Well, today is my 60th birthday, whey hey. I had other plans, not very big ones, but suffice it to say they certainly involved me leaving the house.
Just a few drinks in the pub, with a few mates. I mean nothing was really organized, not a marquee or a river cruise. I just had said to a few people that I had a big one coming up and perhaps they might like to join me for a bevvy. As it happens, I didn’t actually get around to organizing anything, so it’s all probably for the best.
Cheers.
Anyway, my friend Lynette, known her for years, we’re not that close but I see her now and then and I ran into recently, well not literally we were the standard 2 metres apart and we both had our masks on, well I had a head scarf wrapped around my mouth she had a proper one, we were walking through London Fields so I waved and she waved back and I didn’t want to stand there miming, so I called her which felt a bit silly, what with her standing there and me here. So, I called her and told her it was a big one for me and she and said why don’t you log on to a video conference call and we’ll all say cheers and sing you Happy Birthday?
Thing is she didn’t tell me how to do it, so I’ve tried my best.
Well, I’ve been trying to do exactly that for the last 2 hours but I’m useless with all this tech. My boy, Raymond he was good with it, he used to do bits for me but well, he’s been away, and I haven’t seen him for a while now and well, it’s probably all updated now anyway.
I’m coping, I still work, I’m a receptionist in a dentists, been there for years and years, wonder they still want me on the front desk. I know, I know, bit long in the tooth for all that, well I haven’t got a choice. I’m on my own and needs must. I’m not working now though, obviously. I went out to the shops earlier, for essentials, Prosecco and some pringles. Well, you’re only 60 once eh?
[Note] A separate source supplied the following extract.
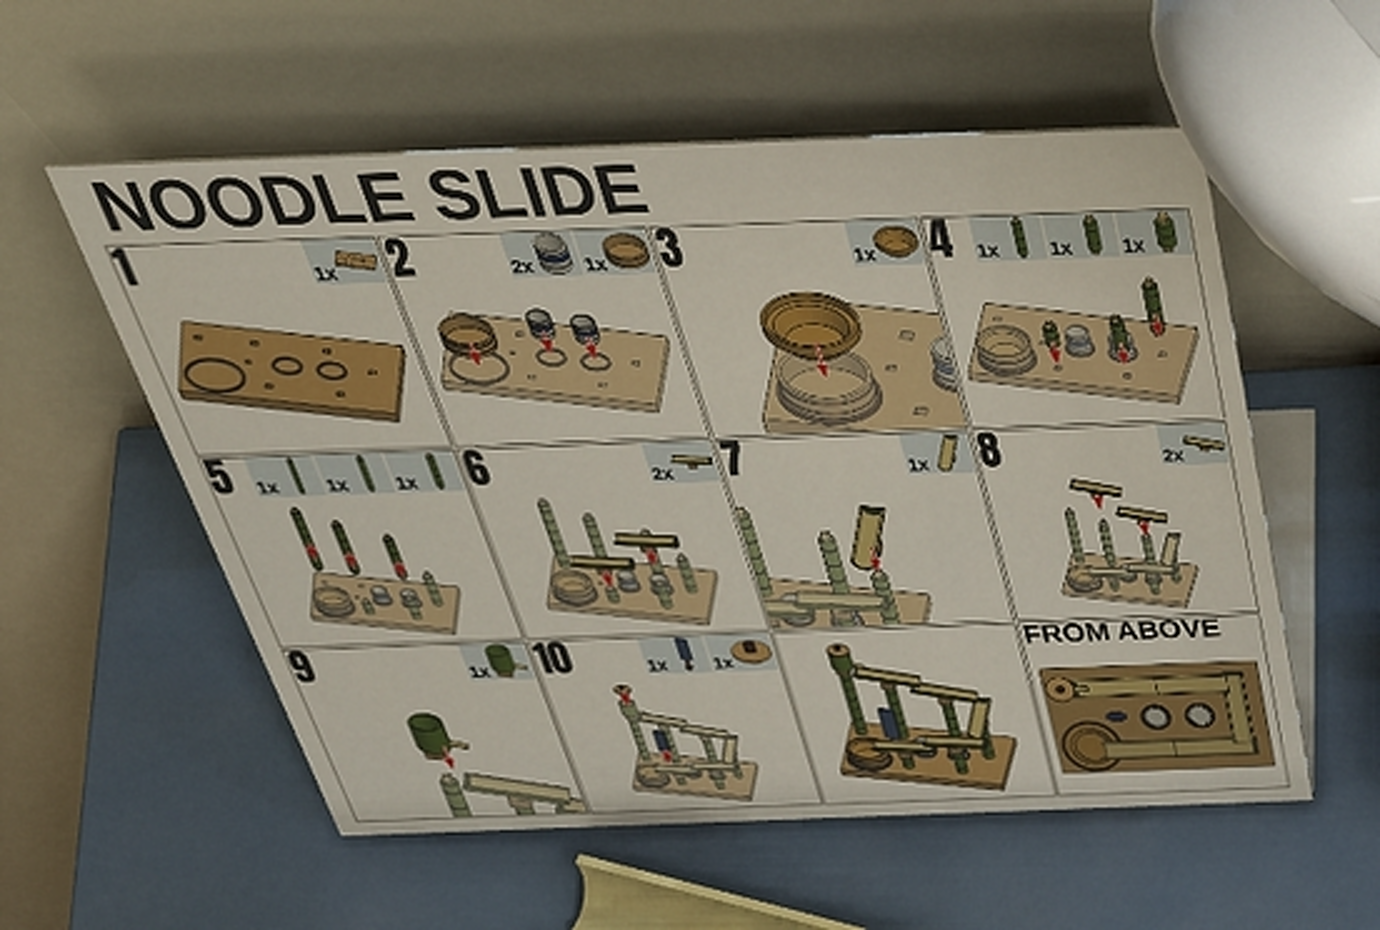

It’s terrible in the shops lately, before we had to do all this standing a ways from each other and respecting each other’s space so as not to get sick, I saw a terrible run in down the local Tesco. Woman shouting her head off at the staff, you’re all liars, liars!
I’m used to things kicking off in Hackney but this was not the time or the place, I mean we’re all stressed these days aren’t we?
Ooh she was cross, gone all the way to the shop for a big bottle of cooking oil and rang in especially to see if they had it in stock, they did so she drove down, well by the time she got there they’d sold out. People are buying up everything, I mean it would take me years to get through a big bottle of cooking oil, but she obviously had a thing for it or a she was feeding a massive family. Anyway, she ranted and raved like an angry lunatic.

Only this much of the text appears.